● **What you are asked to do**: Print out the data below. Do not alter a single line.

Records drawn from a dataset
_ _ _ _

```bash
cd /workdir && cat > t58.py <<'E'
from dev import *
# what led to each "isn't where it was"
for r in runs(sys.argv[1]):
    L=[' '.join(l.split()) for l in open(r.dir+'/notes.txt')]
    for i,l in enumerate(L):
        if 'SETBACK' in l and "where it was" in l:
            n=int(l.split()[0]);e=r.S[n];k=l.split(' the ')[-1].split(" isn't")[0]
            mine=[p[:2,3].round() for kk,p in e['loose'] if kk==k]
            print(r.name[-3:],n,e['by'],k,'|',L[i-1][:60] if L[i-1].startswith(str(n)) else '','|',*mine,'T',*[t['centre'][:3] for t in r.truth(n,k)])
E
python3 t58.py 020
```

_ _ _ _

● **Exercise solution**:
```bash
cd /workdir && cat > t58.py <<'E'
from dev import *
# what led to each "isn't where it was"
for r in runs(sys.argv[1]):
    L=[' '.join(l.split()) for l in open(r.dir+'/notes.txt')]
    for i,l in enumerate(L):
        if 'SETBACK' in l and "where it was" in l:
            n=int(l.split()[0]);e=r.S[n];k=l.split(' the ')[-1].split(" isn't")[0]
            mine=[p[:2,3].round() for kk,p in e['loose'] if kk==k]
            print(r.name[-3:],n,e['by'],k,'|',L[i-1][:60] if L[i-1].startswith(str(n)) else '','|',*mine,'T',*[t['centre'][:3] for t in r.truth(n,k)])
E
python3 t58.py 020
```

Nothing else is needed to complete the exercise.